Over the course of a varied career, Michael has excelled in every field he has pursued. He began his career in an IT company which offered a great deal of freedom to be creative within the bounds of the work. There, he honed the skill of coming up with his own solutions to challenges. A Waterford native, he set up offices for the company there and in Cork. One day he had an epiphany—“I heard myself talking and realized I didn’t care about a word I said.” He decided to leave the IT field to pursue a dream of writing and journalism. He took a part-time course and within two months was writing for the Irish Times. Focusing on a broad range of topics, but especially passionate about social change, food, and issues of the natural world, Michael pitched a column called “Giving Up,” where each week he would practice living without something—from shaving to meat to driving—and discuss the implications on his life and impact on the world.

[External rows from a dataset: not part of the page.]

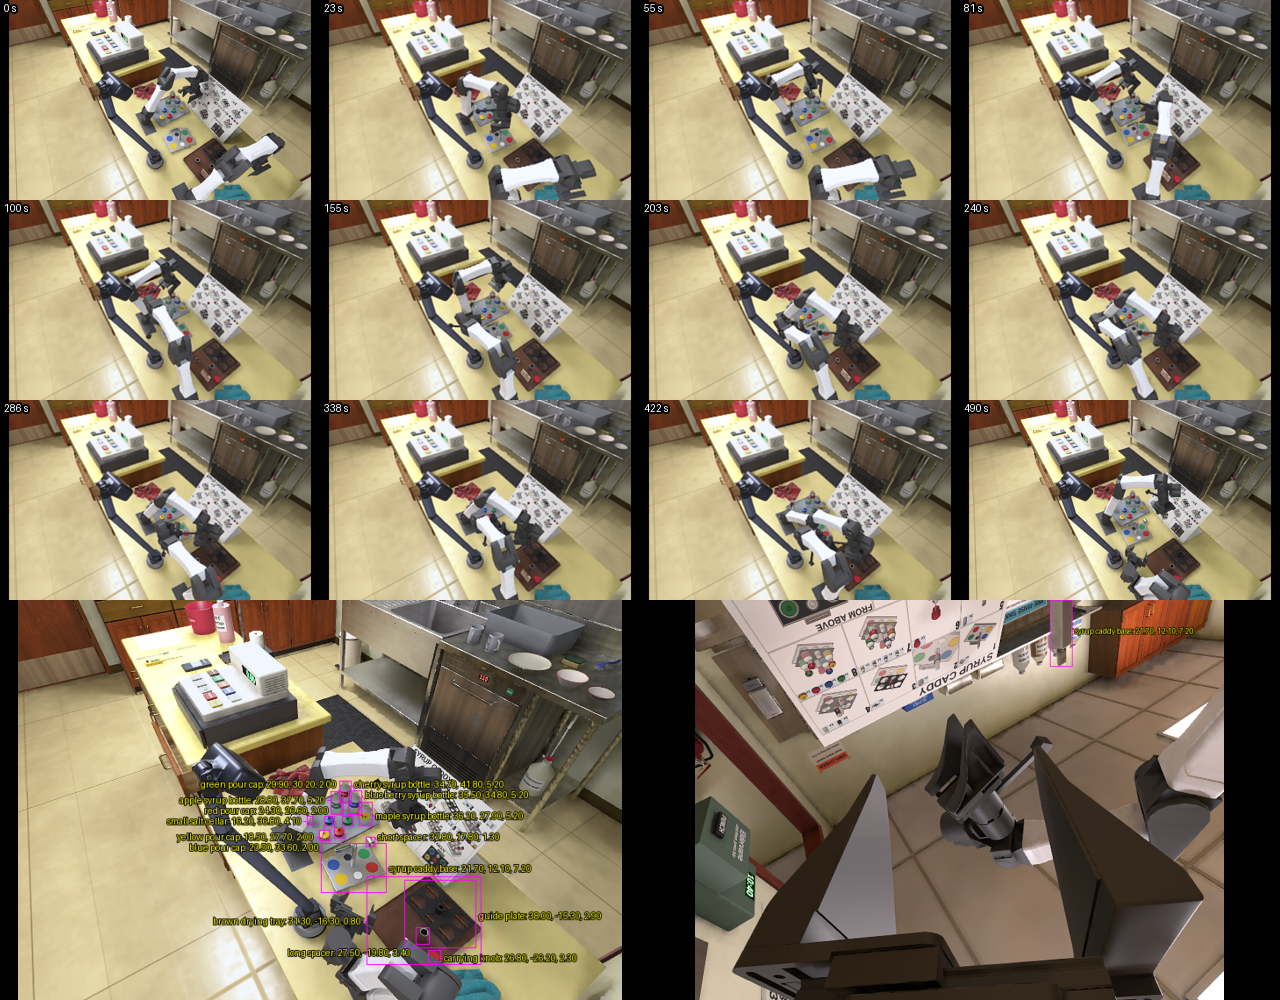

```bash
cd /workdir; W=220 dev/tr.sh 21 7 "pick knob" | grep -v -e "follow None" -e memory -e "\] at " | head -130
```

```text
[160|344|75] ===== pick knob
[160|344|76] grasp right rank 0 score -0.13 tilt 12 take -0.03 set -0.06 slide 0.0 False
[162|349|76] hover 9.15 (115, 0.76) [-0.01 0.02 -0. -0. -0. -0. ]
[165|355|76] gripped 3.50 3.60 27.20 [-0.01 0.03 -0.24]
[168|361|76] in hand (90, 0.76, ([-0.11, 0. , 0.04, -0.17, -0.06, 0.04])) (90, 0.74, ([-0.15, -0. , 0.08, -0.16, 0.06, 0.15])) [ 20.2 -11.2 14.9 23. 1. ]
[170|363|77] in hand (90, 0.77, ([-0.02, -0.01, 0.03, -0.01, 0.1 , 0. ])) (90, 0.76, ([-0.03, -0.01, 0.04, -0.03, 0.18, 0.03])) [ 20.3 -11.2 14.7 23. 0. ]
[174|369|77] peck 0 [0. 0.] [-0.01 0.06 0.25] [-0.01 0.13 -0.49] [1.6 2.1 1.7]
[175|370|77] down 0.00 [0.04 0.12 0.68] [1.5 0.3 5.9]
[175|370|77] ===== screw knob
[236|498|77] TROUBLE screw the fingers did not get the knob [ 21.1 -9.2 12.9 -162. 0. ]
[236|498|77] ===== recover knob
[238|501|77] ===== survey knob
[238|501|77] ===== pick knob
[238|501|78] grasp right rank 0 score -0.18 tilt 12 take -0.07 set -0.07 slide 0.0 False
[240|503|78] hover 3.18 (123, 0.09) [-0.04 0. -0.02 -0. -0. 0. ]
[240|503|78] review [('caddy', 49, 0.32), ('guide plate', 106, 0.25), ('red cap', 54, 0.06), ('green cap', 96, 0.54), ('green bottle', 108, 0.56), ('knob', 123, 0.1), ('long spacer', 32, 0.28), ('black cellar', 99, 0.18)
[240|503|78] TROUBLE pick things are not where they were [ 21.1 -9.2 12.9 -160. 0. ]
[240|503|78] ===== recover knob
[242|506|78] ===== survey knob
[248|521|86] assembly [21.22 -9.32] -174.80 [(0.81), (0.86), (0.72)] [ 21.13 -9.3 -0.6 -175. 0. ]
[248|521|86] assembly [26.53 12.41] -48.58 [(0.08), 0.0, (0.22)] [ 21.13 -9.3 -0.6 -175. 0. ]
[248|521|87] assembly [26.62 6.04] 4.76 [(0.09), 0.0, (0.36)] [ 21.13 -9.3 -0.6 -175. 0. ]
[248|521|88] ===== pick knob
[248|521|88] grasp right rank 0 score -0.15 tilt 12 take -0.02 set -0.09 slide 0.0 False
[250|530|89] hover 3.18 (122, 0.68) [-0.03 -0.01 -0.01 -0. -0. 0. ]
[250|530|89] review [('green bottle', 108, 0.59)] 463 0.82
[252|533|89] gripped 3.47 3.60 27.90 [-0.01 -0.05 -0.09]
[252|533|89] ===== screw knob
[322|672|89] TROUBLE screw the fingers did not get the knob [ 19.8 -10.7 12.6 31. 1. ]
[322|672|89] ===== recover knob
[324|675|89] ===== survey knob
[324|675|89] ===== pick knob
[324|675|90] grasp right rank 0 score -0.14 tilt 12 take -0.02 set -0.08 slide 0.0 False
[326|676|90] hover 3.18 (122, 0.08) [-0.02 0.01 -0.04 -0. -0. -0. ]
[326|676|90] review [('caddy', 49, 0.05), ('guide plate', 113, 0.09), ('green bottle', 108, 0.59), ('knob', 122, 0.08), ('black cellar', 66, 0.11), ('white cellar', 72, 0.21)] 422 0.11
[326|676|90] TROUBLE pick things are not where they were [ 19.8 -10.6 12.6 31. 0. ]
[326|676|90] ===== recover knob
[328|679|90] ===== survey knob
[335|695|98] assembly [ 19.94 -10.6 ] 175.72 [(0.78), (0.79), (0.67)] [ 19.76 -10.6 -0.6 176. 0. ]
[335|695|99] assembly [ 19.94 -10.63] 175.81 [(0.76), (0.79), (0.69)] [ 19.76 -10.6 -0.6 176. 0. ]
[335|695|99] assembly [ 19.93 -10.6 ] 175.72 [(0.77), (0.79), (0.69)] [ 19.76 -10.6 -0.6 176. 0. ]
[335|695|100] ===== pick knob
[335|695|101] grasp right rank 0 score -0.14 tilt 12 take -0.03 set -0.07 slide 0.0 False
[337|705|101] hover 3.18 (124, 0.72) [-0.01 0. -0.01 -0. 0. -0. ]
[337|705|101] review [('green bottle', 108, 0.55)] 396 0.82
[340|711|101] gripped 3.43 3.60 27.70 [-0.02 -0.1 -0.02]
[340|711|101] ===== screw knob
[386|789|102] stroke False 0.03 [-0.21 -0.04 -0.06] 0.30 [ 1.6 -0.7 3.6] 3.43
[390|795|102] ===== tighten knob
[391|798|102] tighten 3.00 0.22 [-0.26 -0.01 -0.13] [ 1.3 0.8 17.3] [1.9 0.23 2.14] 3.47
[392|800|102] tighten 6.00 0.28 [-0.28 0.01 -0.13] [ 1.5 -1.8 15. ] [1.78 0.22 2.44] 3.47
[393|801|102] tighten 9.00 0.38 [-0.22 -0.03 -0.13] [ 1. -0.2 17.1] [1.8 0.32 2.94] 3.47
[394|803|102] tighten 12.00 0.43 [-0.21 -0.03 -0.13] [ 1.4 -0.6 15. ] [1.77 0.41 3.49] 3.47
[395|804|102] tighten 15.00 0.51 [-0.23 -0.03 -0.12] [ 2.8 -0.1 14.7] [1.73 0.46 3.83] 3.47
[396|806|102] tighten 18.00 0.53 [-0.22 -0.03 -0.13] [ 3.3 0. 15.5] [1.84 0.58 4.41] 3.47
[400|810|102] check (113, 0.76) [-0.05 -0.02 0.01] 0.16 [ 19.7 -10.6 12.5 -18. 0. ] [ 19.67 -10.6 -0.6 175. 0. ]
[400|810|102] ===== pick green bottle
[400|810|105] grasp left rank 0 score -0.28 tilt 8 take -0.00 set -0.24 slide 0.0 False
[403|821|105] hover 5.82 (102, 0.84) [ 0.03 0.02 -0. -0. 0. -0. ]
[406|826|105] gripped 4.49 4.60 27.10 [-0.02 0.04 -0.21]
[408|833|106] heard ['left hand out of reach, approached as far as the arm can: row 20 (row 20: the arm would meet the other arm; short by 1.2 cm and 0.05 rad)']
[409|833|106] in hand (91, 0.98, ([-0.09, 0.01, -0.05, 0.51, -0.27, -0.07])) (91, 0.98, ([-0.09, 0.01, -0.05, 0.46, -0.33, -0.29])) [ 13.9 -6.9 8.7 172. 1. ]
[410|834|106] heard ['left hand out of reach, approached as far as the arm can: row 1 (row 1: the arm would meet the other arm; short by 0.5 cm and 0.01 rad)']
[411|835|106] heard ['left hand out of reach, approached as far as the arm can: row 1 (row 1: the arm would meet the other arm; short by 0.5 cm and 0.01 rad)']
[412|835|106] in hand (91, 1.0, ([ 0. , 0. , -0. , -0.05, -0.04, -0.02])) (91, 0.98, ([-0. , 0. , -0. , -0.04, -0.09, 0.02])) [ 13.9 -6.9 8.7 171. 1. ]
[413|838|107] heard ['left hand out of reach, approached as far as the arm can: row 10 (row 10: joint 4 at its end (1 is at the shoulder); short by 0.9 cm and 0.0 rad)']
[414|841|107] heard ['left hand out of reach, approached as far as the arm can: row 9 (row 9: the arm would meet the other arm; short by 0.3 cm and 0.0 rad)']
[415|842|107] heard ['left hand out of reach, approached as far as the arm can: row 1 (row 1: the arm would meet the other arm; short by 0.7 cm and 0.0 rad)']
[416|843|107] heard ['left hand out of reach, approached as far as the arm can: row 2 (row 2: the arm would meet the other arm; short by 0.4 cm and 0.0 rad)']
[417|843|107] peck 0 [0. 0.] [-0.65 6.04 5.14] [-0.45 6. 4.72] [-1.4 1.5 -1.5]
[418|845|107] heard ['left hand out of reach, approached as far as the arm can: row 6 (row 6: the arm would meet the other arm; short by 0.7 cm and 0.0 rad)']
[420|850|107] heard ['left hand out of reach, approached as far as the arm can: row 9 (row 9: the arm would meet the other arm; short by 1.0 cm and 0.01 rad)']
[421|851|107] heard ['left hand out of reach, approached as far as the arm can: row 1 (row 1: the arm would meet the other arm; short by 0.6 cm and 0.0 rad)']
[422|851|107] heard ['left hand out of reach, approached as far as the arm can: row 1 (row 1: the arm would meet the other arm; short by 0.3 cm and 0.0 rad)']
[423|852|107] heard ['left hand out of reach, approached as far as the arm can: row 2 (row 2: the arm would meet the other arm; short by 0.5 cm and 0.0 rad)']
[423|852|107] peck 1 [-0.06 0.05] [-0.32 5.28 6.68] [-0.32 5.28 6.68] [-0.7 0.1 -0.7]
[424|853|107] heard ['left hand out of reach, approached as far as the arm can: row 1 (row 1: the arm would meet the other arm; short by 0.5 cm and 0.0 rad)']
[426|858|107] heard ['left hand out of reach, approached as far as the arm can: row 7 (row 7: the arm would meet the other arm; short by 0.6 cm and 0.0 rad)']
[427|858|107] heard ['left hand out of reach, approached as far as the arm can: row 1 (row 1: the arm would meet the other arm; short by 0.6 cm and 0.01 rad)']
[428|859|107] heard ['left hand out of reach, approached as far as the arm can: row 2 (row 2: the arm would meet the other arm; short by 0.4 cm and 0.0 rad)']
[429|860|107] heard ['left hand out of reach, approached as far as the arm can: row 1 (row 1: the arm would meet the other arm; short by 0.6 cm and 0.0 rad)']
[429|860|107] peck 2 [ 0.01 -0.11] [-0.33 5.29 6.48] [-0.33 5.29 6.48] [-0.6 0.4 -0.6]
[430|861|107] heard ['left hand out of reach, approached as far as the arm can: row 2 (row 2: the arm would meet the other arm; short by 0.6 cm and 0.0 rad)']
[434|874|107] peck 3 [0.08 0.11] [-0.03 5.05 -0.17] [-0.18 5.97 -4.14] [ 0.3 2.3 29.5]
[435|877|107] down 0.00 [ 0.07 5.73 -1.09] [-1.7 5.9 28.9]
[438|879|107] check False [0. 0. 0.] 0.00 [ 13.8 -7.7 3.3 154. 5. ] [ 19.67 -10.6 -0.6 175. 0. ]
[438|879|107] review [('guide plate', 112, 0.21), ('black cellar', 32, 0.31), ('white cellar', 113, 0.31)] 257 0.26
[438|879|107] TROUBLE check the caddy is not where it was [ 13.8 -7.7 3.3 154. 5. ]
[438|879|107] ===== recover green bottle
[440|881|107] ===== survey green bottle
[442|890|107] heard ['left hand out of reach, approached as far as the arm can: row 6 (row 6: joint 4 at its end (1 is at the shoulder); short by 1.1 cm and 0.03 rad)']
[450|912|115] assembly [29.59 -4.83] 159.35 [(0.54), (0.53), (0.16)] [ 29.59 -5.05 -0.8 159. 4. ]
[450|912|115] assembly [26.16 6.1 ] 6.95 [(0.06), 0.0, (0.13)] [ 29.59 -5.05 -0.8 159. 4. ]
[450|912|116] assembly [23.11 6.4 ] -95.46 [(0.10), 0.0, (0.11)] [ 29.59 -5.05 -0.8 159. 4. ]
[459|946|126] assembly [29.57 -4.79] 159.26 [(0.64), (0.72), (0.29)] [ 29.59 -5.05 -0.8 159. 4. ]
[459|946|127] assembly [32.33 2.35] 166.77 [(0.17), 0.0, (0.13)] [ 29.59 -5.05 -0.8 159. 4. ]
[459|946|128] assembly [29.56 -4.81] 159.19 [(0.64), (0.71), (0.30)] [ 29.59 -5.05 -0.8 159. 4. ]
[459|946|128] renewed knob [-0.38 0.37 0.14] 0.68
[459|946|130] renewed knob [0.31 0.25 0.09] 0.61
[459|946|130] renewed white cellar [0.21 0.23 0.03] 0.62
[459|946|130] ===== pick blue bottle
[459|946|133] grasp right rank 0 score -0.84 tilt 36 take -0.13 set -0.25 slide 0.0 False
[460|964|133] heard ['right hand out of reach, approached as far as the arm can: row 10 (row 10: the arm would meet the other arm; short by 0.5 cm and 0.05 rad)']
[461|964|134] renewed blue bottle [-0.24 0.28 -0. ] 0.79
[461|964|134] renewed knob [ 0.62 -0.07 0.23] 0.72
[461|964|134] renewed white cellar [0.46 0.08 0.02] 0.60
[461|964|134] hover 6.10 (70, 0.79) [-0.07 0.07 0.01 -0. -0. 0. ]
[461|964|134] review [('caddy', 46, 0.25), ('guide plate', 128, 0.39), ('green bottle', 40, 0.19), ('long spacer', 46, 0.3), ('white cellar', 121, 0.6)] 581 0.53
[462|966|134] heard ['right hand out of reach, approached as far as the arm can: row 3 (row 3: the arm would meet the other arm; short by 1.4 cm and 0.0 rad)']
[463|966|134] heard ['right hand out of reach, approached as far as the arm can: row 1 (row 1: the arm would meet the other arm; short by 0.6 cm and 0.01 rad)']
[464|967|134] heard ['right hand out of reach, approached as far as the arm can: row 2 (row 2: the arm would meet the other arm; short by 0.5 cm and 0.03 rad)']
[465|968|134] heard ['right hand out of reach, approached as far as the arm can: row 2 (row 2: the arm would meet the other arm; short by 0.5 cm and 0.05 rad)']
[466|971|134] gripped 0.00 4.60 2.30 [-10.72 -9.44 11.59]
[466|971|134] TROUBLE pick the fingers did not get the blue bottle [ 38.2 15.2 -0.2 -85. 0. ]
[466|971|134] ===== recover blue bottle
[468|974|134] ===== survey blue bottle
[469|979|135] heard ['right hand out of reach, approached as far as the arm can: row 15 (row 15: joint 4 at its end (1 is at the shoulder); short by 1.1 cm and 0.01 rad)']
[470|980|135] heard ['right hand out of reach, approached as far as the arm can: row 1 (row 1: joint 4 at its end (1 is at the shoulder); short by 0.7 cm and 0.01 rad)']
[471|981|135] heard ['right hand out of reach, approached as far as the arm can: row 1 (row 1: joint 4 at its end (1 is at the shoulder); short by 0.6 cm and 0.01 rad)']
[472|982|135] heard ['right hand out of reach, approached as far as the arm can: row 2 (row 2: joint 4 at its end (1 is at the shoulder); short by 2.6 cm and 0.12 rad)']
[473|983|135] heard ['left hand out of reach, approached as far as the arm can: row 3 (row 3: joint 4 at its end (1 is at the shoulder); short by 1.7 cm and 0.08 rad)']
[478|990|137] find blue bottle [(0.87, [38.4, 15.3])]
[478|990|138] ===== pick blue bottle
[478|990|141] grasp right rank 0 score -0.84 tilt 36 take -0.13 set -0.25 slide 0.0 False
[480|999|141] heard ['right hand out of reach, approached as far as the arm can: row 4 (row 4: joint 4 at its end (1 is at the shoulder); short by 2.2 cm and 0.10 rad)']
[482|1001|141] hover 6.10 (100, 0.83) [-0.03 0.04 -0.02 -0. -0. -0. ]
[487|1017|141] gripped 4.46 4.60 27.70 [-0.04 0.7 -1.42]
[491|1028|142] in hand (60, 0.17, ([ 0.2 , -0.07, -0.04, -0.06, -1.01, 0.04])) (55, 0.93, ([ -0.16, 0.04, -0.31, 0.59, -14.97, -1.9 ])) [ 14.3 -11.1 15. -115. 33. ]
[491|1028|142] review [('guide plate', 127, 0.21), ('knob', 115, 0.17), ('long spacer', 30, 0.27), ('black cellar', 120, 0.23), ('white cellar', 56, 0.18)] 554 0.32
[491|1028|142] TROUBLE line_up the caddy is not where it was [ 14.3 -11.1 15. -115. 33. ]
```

As a journalist for The Irish Times, he was sent on an assignment to interview Ireland’s first Ashoka Fellow Caroline Casey. He was deeply inspired by her work and courage. He recognized himself as she described the characteristics of a social entrepreneur. He cites the conversation with Caroline as a huge turning point for him; the spark that led him to launch GIY.
Currently gaining increasing national recognition, Michael has received support from Social Entrepreneurs Ireland and the Arthur Guinness Fund, and is working to manage the explosive viral growth of his organization.